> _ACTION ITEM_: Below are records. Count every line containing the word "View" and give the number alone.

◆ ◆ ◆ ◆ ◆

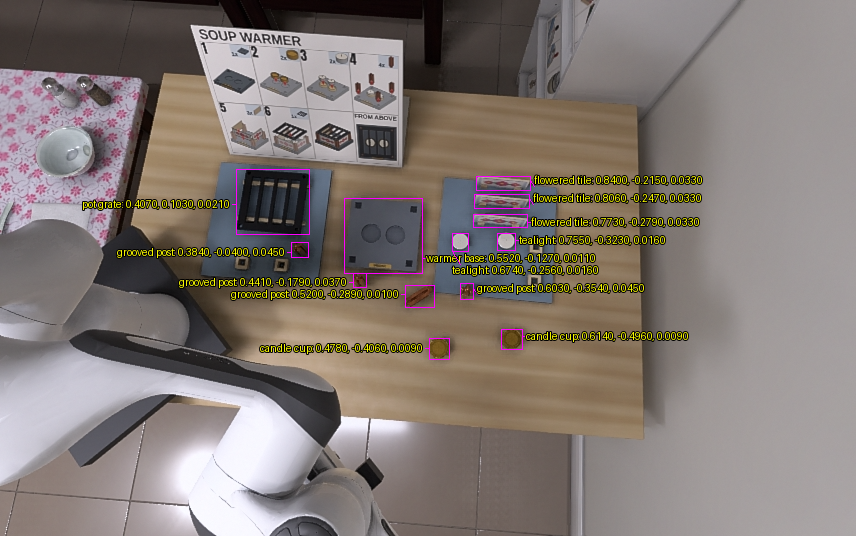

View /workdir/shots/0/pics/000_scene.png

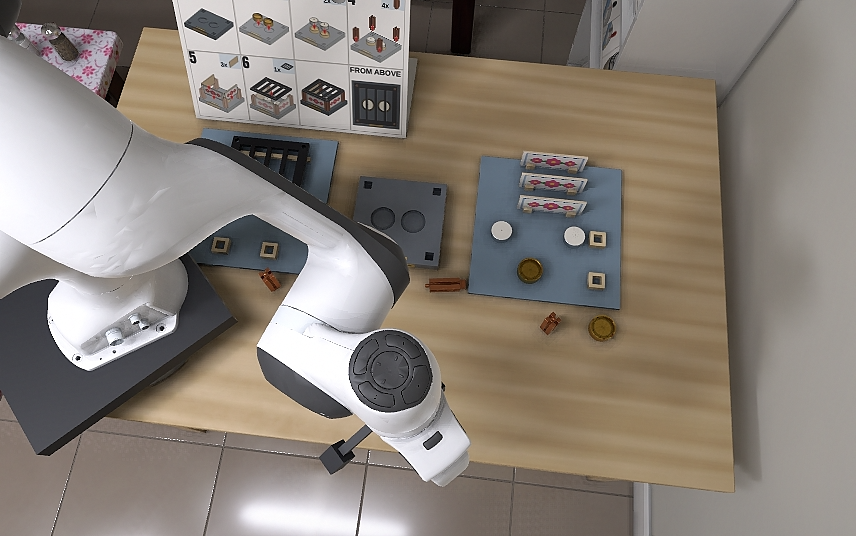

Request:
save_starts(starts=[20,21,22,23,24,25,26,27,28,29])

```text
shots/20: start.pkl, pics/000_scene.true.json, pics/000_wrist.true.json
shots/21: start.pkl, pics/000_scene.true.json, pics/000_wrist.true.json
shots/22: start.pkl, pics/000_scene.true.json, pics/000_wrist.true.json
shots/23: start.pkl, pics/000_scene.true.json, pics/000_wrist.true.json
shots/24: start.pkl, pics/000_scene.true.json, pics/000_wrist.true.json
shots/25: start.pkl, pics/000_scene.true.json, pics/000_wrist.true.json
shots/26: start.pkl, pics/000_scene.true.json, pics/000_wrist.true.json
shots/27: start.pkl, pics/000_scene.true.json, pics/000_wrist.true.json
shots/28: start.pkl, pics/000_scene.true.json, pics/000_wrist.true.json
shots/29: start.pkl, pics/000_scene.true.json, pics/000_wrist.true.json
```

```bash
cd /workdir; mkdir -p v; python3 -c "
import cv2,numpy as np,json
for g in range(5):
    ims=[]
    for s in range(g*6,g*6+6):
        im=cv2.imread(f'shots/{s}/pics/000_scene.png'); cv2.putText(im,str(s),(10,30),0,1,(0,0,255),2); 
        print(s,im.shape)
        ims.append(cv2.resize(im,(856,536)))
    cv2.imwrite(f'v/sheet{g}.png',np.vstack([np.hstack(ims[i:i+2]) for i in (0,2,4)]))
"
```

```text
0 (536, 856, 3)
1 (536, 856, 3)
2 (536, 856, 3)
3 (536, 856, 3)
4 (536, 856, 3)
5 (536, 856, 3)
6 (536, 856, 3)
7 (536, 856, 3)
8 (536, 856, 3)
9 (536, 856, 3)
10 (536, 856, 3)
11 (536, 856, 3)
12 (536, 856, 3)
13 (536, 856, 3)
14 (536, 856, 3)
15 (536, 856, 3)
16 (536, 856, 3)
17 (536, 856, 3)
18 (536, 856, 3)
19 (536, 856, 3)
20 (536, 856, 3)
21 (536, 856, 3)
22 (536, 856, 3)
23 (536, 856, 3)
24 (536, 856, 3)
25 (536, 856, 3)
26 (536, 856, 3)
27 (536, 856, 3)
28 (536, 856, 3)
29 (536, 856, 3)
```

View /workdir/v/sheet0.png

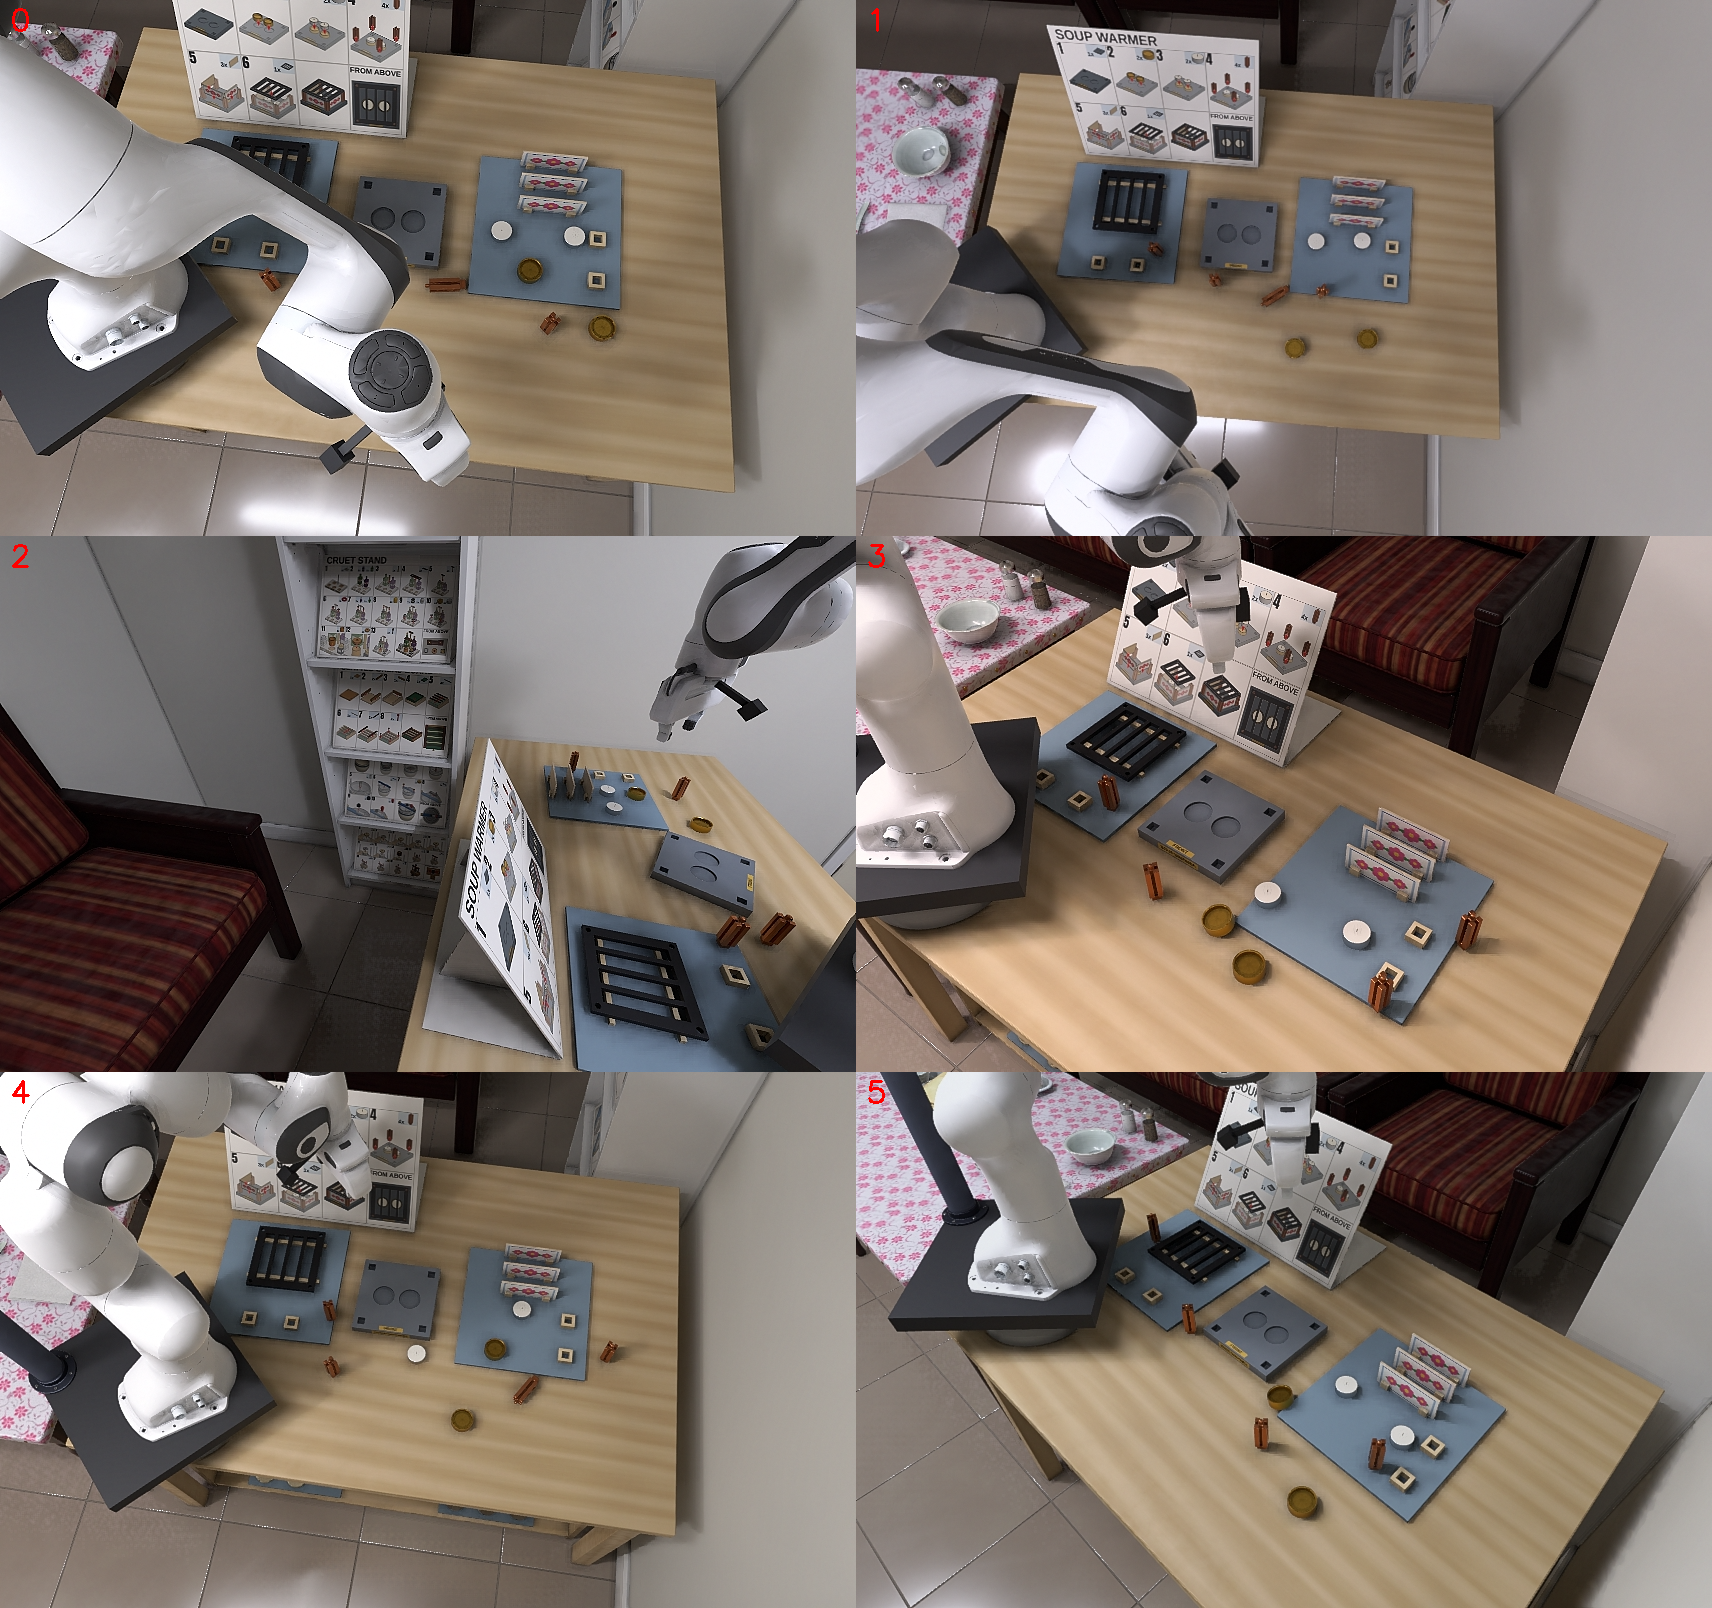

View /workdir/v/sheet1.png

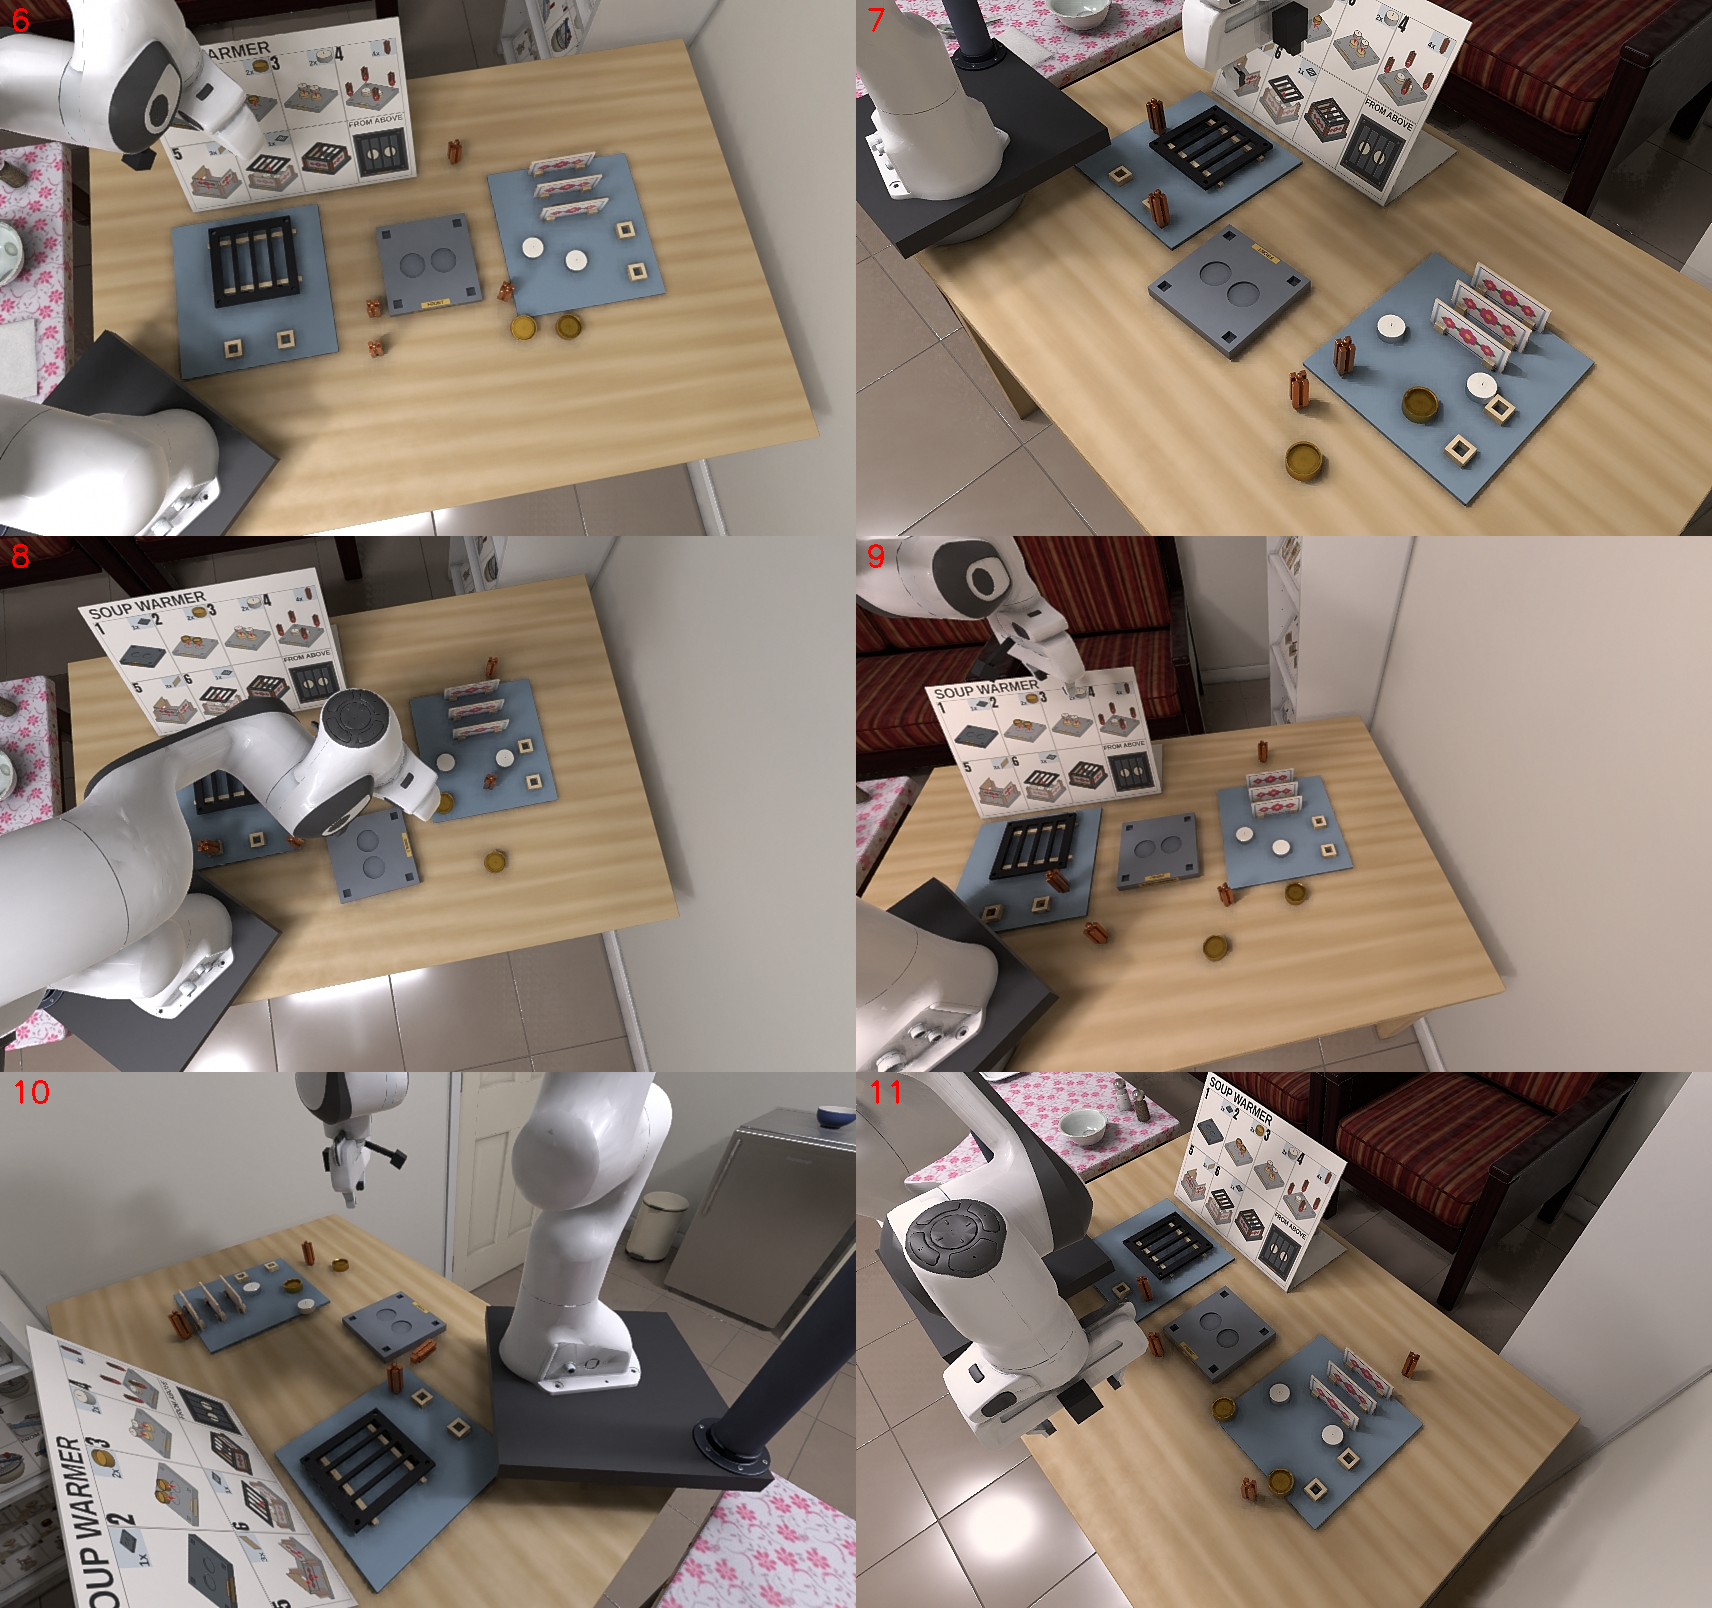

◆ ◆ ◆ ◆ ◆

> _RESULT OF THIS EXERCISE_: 3